Tour Ops Boost Their Support of Agents
by Judy Jacobs /Tour operators are spending more time, effort and money than ever before on programs designed to educate and support travel agents.
The reason: Many agents still have misperceptions about tours and how much money they can make selling them. Yet tour operators say agents are crucial to the success of their business.
Just listen to what Terry Dale, president and CEO of the United State Tour Operators Association (USTOA), has to say.
“Last year we hired Price Waterhouse Coopers to conduct our second economic impact study, and what we learned is that approximately 67% of all our member bookings come from the travel agent distribution system,” Dale said.
“For those members who sell complex travel or luxury travel that number is in the 90 percentile or higher. The travel agent is very important to our members, and we see that growing.”
Tour operators have responded to the central role agents play in their business by launching new—and improving existing—programs aimed at helping agents better sell their products.
Here’s what some of them are doing.
Collette launched its new eLearning program, Collette University, on Jan. 1. The program includes 25-minute modules that educate agents on the company and what it offers in terms of products and destinations.
It also informs them about Collette’s marketing programs, provides reasons why they should sell guided tours, and how-to’s on putting together affinity groups, among other topics.
Once agents complete one five-module curriculum, they become Collette Specialists and from then on receive a $20 credit to apply to a Collette trip for each client they book.
Another major initiative is the Collette Partnership Plus coop marketing program, said Dan Sullivan, Collette’s president and CEO. “We’ve been doing it about a year, but only in the past six months has it really come up to speed,” he said.
Under the program, Collette shares its database analytics capabilities to help agents identify the most qualified prospects among the clients in their databases. Agents can then customize marketing pieces to send to those clients. Collette contributes about 50% of that cost.
Tauck will inaugurate its first online academy in April, along with certification programs for Bridges, the company’s multigenerational brand, in May, and for Tauck River Cruises in June.
Although Tauck has been operating its Tauck Academy, a combination fam trip and educational seminar, for the past two years, this year it will launch the Tauck Academy Road Show.
The road show will be a three-day combination of classroom modules and local tour experiences. These will take place in Chicago in June, Philadelphia in August, Vancouver in September, and San Diego in December.
Last spring the company introduced its Agents Reward program that enables agents to earn a $200 credit towards Tauck travel of their own for each client they book.
“We want agents to travel on us,” said Steven Spivak, vice president of global sales. “There’s a correlation between experiencing a Tauck tour and selling it.”
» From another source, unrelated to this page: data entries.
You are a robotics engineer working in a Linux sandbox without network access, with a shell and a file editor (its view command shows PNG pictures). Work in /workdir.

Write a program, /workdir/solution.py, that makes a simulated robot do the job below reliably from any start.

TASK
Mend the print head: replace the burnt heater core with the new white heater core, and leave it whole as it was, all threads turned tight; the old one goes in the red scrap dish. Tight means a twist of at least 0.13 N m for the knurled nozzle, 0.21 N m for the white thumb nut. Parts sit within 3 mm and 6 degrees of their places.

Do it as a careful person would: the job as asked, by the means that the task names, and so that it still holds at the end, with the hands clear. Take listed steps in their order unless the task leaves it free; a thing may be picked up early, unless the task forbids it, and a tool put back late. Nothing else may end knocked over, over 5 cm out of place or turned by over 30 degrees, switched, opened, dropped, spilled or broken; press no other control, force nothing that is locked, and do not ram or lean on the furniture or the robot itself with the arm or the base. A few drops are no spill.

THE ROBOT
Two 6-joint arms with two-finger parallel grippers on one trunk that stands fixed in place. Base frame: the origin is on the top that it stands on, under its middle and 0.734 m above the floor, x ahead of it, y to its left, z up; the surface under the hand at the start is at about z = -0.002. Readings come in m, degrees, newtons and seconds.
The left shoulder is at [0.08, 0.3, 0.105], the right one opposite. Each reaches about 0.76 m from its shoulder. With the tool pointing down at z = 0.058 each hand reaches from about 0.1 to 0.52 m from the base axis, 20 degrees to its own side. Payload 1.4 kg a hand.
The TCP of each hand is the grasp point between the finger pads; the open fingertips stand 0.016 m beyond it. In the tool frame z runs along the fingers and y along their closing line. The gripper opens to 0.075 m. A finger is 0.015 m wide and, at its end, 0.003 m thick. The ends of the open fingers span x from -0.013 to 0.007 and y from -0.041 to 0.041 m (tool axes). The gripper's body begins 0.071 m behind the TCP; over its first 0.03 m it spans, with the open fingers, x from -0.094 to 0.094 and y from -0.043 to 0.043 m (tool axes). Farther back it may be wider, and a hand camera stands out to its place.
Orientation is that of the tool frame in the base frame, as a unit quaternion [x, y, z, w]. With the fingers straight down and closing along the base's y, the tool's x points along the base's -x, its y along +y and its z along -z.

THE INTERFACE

Globus recently started shortening its webinars to 15 minutes in order to accommodate agents’ busy schedules. The webinars highlight trends in travel preferences and what agents should focus on.
More than 3,000 agents have become Globus Tour Experts, the third certification program for the Globus Family of Brands. It’s other two are Monogram Booking Agents and Avalon Waterways Specialists.
“The Globus Tour Expert is not just about our product,” said Jennifer Halboth, the company’s director of channel marketing. “We do a deep dive into the market. We look at the size of the market, the makeup, who takes tours, why they take tours, and what they like about touring.
“We offer a lot of tour analysis. We have a whole segment on sales and marketing – who to market to and how,” she added.
Once participants become Globus Tour Experts and book five clients on trips, the agent will earn a $1,000 air credit that can be used in conjunction with a Globus travel agent discount booking of as much as 60% off of a Globus tour.
Trafalgar has revamped Travel Talk, its consumer-facing event program, into three tiers that provide agents with opportunities to book tours.
In its introductory events, a district sales manger will come to an agency’s office or offsite venue to do a presentation. The second level of events take place in a more formal venue with more attendees and have a Trafalgar travel director on hand. A top tier event attracts 100 people or more, takes place in a hotel ballroom and includes an appearance by Trafalgar President Paul Wiseman.
The company has held 1,000 of these events since October 2014, and according to Wiseman, they can boost agents’ bookings.
“A guided vacation lead can take four to six months to actually land the booking,” he said. “But as a result of Travel Talk events, we’re seeing as high as 20% to 30% of those bookings close within a week or two of those events, while the balance of those bookings will come much later.”